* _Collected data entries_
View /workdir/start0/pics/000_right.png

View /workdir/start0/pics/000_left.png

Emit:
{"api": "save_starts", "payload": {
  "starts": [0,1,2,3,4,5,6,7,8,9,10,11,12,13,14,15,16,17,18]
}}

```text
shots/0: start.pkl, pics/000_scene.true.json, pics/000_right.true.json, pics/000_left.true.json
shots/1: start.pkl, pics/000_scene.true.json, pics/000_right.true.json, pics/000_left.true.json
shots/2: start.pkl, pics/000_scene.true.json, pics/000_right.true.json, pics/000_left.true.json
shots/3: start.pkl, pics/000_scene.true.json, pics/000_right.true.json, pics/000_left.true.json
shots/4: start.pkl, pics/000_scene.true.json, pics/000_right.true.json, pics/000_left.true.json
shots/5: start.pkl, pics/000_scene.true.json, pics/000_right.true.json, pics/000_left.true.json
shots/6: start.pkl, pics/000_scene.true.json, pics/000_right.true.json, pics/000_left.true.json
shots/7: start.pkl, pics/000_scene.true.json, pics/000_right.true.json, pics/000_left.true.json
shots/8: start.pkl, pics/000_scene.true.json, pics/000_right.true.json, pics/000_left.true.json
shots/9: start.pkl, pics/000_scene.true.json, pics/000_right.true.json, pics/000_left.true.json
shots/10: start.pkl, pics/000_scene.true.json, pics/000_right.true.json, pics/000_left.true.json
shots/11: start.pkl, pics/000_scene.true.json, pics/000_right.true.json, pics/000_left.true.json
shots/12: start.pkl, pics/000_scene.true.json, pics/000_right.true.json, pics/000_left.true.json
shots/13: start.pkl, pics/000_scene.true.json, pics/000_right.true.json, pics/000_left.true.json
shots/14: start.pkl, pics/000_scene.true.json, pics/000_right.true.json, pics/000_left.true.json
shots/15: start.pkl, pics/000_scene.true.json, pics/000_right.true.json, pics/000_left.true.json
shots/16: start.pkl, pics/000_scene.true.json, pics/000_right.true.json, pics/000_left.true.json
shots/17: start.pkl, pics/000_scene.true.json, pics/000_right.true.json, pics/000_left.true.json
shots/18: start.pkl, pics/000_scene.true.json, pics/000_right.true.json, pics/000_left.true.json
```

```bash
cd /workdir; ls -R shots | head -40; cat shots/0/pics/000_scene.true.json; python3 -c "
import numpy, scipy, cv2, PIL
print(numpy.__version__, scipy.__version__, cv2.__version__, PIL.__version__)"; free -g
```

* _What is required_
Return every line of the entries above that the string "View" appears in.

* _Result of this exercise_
View /workdir/start0/pics/000_right.png
View /workdir/start0/pics/000_left.png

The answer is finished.